Beyond Compliance: How AI Could Help Creative Writers by Refusing Them
For HCI and creativity support researchers, this work provides empirical insights into designing strategic friction in AI interactions to balance reliance and reflection.
The study explored how intentional AI non-compliance (refusals) can foster reflection in creative writing, finding that its effectiveness depends on alignment with user preferences across situational, cognitive, and relational dimensions.

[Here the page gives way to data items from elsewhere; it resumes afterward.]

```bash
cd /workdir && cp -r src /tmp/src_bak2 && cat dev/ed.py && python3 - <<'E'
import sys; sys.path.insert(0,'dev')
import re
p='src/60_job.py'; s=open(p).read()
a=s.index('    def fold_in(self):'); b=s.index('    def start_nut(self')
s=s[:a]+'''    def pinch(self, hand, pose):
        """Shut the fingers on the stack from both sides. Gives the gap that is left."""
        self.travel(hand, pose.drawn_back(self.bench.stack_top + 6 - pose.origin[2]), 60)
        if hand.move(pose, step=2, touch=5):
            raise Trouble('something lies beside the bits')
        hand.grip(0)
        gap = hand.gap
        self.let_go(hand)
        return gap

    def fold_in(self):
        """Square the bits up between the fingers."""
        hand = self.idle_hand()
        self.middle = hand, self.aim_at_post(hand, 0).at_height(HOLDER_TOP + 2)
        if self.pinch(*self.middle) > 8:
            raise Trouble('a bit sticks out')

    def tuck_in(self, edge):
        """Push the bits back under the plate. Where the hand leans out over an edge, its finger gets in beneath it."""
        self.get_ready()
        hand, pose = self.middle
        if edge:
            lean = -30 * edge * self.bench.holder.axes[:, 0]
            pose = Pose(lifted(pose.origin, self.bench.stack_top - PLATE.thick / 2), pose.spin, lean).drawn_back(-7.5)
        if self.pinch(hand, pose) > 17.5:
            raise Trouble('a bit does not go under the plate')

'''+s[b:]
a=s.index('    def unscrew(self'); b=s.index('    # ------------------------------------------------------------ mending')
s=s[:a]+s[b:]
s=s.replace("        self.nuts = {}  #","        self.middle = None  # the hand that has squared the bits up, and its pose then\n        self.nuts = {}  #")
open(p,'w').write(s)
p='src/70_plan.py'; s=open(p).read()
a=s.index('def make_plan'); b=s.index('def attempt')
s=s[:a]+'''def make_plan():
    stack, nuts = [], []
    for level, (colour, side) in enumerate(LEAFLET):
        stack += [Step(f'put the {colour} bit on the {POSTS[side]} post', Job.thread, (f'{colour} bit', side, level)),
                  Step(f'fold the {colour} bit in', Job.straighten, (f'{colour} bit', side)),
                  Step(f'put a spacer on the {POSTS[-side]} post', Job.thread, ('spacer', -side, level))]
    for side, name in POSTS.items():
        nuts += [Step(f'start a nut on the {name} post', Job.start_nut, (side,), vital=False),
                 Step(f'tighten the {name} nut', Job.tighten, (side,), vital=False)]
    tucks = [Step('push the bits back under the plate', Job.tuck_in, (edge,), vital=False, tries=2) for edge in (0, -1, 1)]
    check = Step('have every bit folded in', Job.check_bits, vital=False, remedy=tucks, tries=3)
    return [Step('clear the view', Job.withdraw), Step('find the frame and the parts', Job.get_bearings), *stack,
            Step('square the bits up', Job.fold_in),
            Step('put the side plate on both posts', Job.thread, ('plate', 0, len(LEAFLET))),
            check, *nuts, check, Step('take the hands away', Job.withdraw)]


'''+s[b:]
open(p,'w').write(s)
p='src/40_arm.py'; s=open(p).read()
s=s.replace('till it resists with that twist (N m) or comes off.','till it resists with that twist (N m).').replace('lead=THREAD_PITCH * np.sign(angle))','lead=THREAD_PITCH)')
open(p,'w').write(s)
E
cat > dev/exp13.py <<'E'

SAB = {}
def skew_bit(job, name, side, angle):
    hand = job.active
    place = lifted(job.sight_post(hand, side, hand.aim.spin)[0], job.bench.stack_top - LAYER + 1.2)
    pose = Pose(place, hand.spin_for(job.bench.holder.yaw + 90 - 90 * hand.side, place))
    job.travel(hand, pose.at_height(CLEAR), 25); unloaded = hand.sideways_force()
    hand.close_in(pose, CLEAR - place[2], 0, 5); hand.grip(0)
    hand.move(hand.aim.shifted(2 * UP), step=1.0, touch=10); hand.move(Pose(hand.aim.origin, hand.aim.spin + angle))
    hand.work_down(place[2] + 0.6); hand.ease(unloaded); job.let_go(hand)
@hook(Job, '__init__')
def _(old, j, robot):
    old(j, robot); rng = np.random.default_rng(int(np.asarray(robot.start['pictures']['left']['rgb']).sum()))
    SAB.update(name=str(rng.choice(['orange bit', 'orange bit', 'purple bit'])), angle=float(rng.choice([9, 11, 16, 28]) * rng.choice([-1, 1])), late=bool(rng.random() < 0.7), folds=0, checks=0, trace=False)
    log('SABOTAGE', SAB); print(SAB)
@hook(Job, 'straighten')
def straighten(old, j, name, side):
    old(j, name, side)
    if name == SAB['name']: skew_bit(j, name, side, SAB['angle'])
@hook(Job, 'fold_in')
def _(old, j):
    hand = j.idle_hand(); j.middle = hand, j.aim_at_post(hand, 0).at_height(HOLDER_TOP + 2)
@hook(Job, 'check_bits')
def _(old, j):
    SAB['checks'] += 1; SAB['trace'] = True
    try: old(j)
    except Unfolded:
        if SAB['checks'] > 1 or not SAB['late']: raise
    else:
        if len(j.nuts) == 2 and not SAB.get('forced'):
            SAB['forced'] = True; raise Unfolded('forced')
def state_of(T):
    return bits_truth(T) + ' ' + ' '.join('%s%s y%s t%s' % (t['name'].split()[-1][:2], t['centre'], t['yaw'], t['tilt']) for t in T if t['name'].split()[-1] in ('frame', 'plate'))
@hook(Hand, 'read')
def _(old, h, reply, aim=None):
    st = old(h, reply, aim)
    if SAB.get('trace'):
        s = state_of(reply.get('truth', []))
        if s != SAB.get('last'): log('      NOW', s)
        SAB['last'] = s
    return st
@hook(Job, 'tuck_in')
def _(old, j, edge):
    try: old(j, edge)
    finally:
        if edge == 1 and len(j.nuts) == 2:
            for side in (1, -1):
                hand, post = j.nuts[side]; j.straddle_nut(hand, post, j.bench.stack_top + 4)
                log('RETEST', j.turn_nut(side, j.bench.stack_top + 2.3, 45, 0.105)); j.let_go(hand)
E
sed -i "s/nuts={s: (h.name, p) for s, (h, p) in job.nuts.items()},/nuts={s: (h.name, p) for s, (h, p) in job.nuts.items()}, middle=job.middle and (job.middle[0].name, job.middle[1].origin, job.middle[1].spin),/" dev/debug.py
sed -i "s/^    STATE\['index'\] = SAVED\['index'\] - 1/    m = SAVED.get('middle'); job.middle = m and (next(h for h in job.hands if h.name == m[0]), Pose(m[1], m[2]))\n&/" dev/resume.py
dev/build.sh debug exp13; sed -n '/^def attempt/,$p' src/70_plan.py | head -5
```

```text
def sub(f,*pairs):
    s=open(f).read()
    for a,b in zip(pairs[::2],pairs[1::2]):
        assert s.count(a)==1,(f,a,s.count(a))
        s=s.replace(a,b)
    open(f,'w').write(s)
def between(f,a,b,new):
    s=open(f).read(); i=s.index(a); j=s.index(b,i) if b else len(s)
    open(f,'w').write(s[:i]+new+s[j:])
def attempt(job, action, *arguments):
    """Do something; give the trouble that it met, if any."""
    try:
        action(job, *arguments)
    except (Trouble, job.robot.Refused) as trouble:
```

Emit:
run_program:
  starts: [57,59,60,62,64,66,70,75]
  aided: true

Mainstream creativity support design prioritizes compliant AI for seamless writing interactions, but concerns over inappropriate AI reliance highlight the need for designs fostering reflection on balanced AI and non-AI resource use. Theoretically, intentional AI non-compliance, refusals (saying ``no'' to requests), could introduce such reflection through friction stronger than other bypass-able solutions. Practically, refusal content/language characteristics lead to nuanced reactions. However, little research empirically focuses on nuances beyond mandatory ethical/technical constraints, on turning refusals into strategic friction for `innocuous' requests. We address this through a qualitative study with 22 creative writers, exploring reactions to refusals to common requests across writing stages (planning, translating, reviewing). Findings suggest that reflective potential depends on heterogeneous preference alignment along situational (e.g., convergent/divergent thinking phases), cognitive (e.g., domain beliefs), and relational (e.g., AI roles) dimensions. We discuss implications for creativity support, broader issues (e.g., AI addiction), and frictional/seamful AI design (e.g., integrating different compliance levels).